I’ve been mucking about with the new claude.ai from anthropic, and thought I would ask it - here’s what it said:

Y

Yes, it is possible to set up a private Lemmy instance for use within a group of friends. Here are some steps to do this:

  1. Install Lemmy on a server you control. Lemmy is open source software written in Rust. You’ll need a Linux server with Rust installed to run it.

  2. Configure the Lemmy config file. Set the following options:

  • federated_timeline_enabled - false
  • registration_open - false
  • external_federation_enabled - false
    This will disable public federated timelines and open registration.
  1. Create user accounts manually. As an admin, you can create accounts for each of your friends on the Lemmy admin interface.
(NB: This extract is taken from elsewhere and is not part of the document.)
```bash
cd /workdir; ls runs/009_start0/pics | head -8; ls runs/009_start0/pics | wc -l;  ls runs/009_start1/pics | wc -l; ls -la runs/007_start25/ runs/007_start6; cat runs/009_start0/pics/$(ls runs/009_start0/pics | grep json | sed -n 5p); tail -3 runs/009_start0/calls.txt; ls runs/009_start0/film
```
  2. Consider enabling SSL. It’s recommended to enable HTTPS encryption on your Lemmy instance. You can get a free SSL certificate from Let’s Encrypt.
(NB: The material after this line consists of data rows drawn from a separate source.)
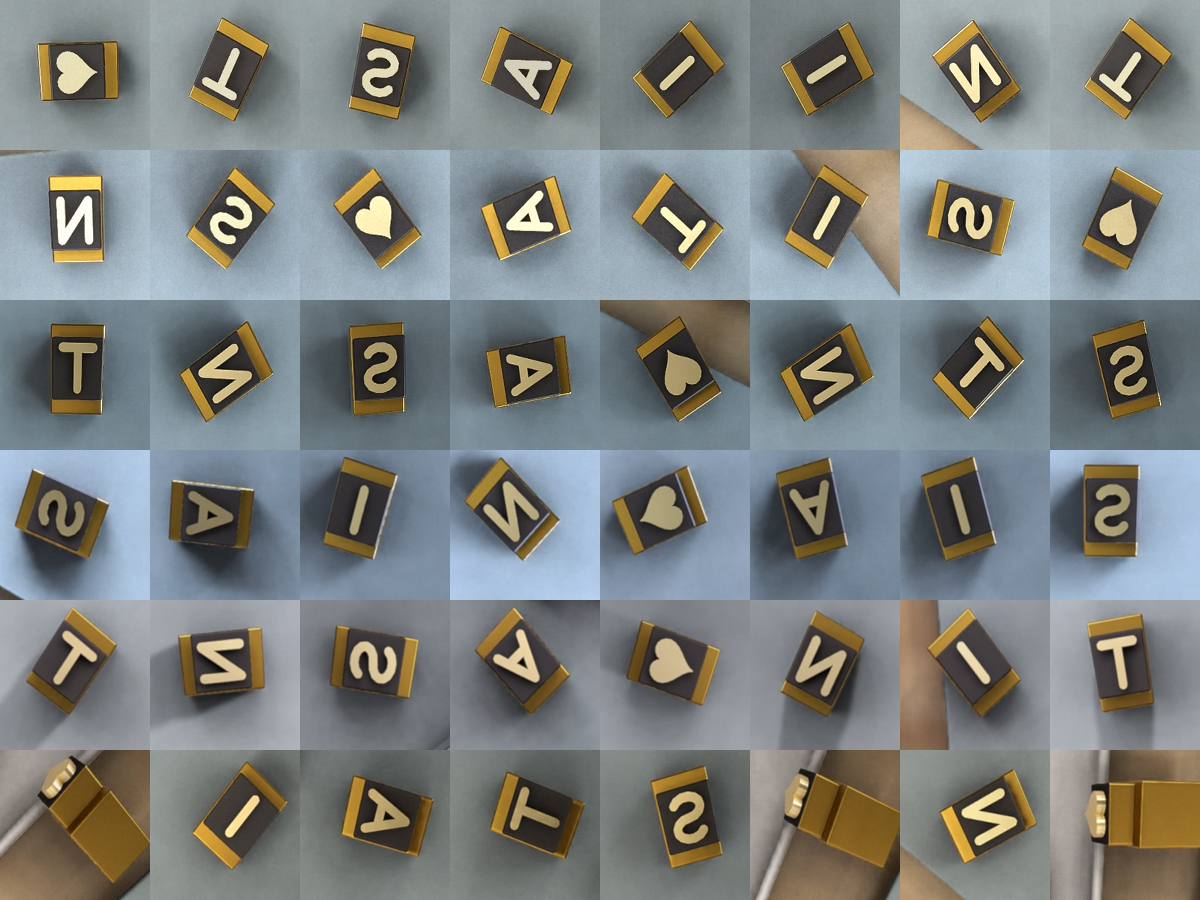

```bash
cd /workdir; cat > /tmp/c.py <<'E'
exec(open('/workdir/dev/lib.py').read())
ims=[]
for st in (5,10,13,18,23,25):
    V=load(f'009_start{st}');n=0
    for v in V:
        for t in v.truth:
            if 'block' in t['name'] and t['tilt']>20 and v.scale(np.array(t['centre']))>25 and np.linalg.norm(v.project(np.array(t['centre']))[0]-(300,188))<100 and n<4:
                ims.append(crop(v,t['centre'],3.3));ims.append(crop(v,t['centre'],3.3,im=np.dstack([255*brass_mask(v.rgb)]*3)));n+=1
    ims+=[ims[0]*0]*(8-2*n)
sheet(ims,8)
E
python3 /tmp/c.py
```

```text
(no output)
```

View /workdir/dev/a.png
  3. Share the URL only with friends. Don’t publish the URL publicly, only share with your intended friend group.

  4. Lock down the server access. Use firewall rules, VPN, or IP whitelisting to restrict access to the server.

  5. Keep Lemmy updated. Watch for security updates and upgrade Lemmy regularly to stay safe.

  6. Consider private federation. You could federate multiple private Lemmy instances to allow a broader reach while still keeping everything private.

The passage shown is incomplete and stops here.